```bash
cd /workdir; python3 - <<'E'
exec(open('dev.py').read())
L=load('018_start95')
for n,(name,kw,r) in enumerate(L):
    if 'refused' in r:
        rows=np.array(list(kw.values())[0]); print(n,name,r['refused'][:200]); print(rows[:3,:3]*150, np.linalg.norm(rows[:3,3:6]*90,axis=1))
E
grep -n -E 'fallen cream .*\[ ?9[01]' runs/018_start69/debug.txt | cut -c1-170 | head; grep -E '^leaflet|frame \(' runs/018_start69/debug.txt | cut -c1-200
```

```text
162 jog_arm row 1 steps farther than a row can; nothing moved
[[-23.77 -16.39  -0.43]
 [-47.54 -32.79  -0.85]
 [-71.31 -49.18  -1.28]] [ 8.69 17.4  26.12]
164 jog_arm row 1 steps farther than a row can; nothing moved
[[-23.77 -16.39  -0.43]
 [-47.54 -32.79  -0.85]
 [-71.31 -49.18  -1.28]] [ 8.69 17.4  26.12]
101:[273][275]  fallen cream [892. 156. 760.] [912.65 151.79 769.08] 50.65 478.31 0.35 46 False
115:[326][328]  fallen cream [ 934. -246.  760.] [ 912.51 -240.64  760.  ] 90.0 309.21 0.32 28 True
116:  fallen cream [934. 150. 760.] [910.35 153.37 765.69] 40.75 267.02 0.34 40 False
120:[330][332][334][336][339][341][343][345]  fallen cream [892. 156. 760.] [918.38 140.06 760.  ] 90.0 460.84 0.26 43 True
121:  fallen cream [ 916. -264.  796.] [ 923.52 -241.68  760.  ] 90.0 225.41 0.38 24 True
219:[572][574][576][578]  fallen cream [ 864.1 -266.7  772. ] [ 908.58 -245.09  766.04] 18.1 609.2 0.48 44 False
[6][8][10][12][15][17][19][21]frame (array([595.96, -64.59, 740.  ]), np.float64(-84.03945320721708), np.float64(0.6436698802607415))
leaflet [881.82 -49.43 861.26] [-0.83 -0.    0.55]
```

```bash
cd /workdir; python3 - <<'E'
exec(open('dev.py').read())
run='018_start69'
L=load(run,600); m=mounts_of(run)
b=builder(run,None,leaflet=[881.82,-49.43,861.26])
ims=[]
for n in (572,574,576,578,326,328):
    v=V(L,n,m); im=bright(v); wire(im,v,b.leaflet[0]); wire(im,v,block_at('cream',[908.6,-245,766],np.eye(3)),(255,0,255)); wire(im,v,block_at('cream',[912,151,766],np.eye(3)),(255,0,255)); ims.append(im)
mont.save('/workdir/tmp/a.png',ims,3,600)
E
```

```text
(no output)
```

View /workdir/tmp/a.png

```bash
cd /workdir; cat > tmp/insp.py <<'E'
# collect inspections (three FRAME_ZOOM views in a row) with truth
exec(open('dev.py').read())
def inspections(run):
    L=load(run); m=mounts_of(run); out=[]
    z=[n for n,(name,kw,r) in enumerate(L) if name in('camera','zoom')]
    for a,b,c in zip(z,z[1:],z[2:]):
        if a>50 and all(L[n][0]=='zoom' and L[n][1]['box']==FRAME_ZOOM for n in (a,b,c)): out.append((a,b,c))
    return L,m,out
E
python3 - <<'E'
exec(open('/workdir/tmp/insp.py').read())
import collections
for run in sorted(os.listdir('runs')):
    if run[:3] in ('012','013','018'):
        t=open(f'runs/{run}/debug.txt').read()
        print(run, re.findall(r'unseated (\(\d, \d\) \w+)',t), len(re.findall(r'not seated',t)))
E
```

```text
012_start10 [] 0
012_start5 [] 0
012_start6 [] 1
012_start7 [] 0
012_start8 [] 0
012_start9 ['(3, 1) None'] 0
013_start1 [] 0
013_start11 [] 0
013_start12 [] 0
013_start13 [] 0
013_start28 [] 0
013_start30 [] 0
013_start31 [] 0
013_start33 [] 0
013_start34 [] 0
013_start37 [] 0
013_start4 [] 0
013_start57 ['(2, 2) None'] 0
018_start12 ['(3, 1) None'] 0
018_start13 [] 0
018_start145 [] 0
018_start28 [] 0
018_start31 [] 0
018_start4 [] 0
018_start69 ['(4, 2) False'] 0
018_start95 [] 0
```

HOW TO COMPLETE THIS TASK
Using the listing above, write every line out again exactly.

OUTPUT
```bash
cd /workdir; python3 - <<'E'
exec(open('dev.py').read())
L=load('018_start95')
for n,(name,kw,r) in enumerate(L):
    if 'refused' in r:
        rows=np.array(list(kw.values())[0]); print(n,name,r['refused'][:200]); print(rows[:3,:3]*150, np.linalg.norm(rows[:3,3:6]*90,axis=1))
E
grep -n -E 'fallen cream .*\[ ?9[01]' runs/018_start69/debug.txt | cut -c1-170 | head; grep -E '^leaflet|frame \(' runs/018_start69/debug.txt | cut -c1-200
```

```text
162 jog_arm row 1 steps farther than a row can; nothing moved
[[-23.77 -16.39  -0.43]
 [-47.54 -32.79  -0.85]
 [-71.31 -49.18  -1.28]] [ 8.69 17.4  26.12]
164 jog_arm row 1 steps farther than a row can; nothing moved
[[-23.77 -16.39  -0.43]
 [-47.54 -32.79  -0.85]
 [-71.31 -49.18  -1.28]] [ 8.69 17.4  26.12]
101:[273][275]  fallen cream [892. 156. 760.] [912.65 151.79 769.08] 50.65 478.31 0.35 46 False
115:[326][328]  fallen cream [ 934. -246.  760.] [ 912.51 -240.64  760.  ] 90.0 309.21 0.32 28 True
116:  fallen cream [934. 150. 760.] [910.35 153.37 765.69] 40.75 267.02 0.34 40 False
120:[330][332][334][336][339][341][343][345]  fallen cream [892. 156. 760.] [918.38 140.06 760.  ] 90.0 460.84 0.26 43 True
121:  fallen cream [ 916. -264.  796.] [ 923.52 -241.68  760.  ] 90.0 225.41 0.38 24 True
219:[572][574][576][578]  fallen cream [ 864.1 -266.7  772. ] [ 908.58 -245.09  766.04] 18.1 609.2 0.48 44 False
[6][8][10][12][15][17][19][21]frame (array([595.96, -64.59, 740.  ]), np.float64(-84.03945320721708), np.float64(0.6436698802607415))
leaflet [881.82 -49.43 861.26] [-0.83 -0.    0.55]
```

```bash
cd /workdir; python3 - <<'E'
exec(open('dev.py').read())
run='018_start69'
L=load(run,600); m=mounts_of(run)
b=builder(run,None,leaflet=[881.82,-49.43,861.26])
ims=[]
for n in (572,574,576,578,326,328):
    v=V(L,n,m); im=bright(v); wire(im,v,b.leaflet[0]); wire(im,v,block_at('cream',[908.6,-245,766],np.eye(3)),(255,0,255)); wire(im,v,block_at('cream',[912,151,766],np.eye(3)),(255,0,255)); ims.append(im)
mont.save('/workdir/tmp/a.png',ims,3,600)
E
```

```text
(no output)
```

View /workdir/tmp/a.png

```bash
cd /workdir; cat > tmp/insp.py <<'E'
# collect inspections (three FRAME_ZOOM views in a row) with truth
exec(open('dev.py').read())
def inspections(run):
    L=load(run); m=mounts_of(run); out=[]
    z=[n for n,(name,kw,r) in enumerate(L) if name in('camera','zoom')]
    for a,b,c in zip(z,z[1:],z[2:]):
        if a>50 and all(L[n][0]=='zoom' and L[n][1]['box']==FRAME_ZOOM for n in (a,b,c)): out.append((a,b,c))
    return L,m,out
E
python3 - <<'E'
exec(open('/workdir/tmp/insp.py').read())
import collections
for run in sorted(os.listdir('runs')):
    if run[:3] in ('012','013','018'):
        t=open(f'runs/{run}/debug.txt').read()
        print(run, re.findall(r'unseated (\(\d, \d\) \w+)',t), len(re.findall(r'not seated',t)))
E
```

```text
012_start10 [] 0
012_start5 [] 0
012_start6 [] 1
012_start7 [] 0
012_start8 [] 0
012_start9 ['(3, 1) None'] 0
013_start1 [] 0
013_start11 [] 0
013_start12 [] 0
013_start13 [] 0
013_start28 [] 0
013_start30 [] 0
013_start31 [] 0
013_start33 [] 0
013_start34 [] 0
013_start37 [] 0
013_start4 [] 0
013_start57 ['(2, 2) None'] 0
018_start12 ['(3, 1) None'] 0
018_start13 [] 0
018_start145 [] 0
018_start28 [] 0
018_start31 [] 0
018_start4 [] 0
018_start69 ['(4, 2) False'] 0
018_start95 [] 0
```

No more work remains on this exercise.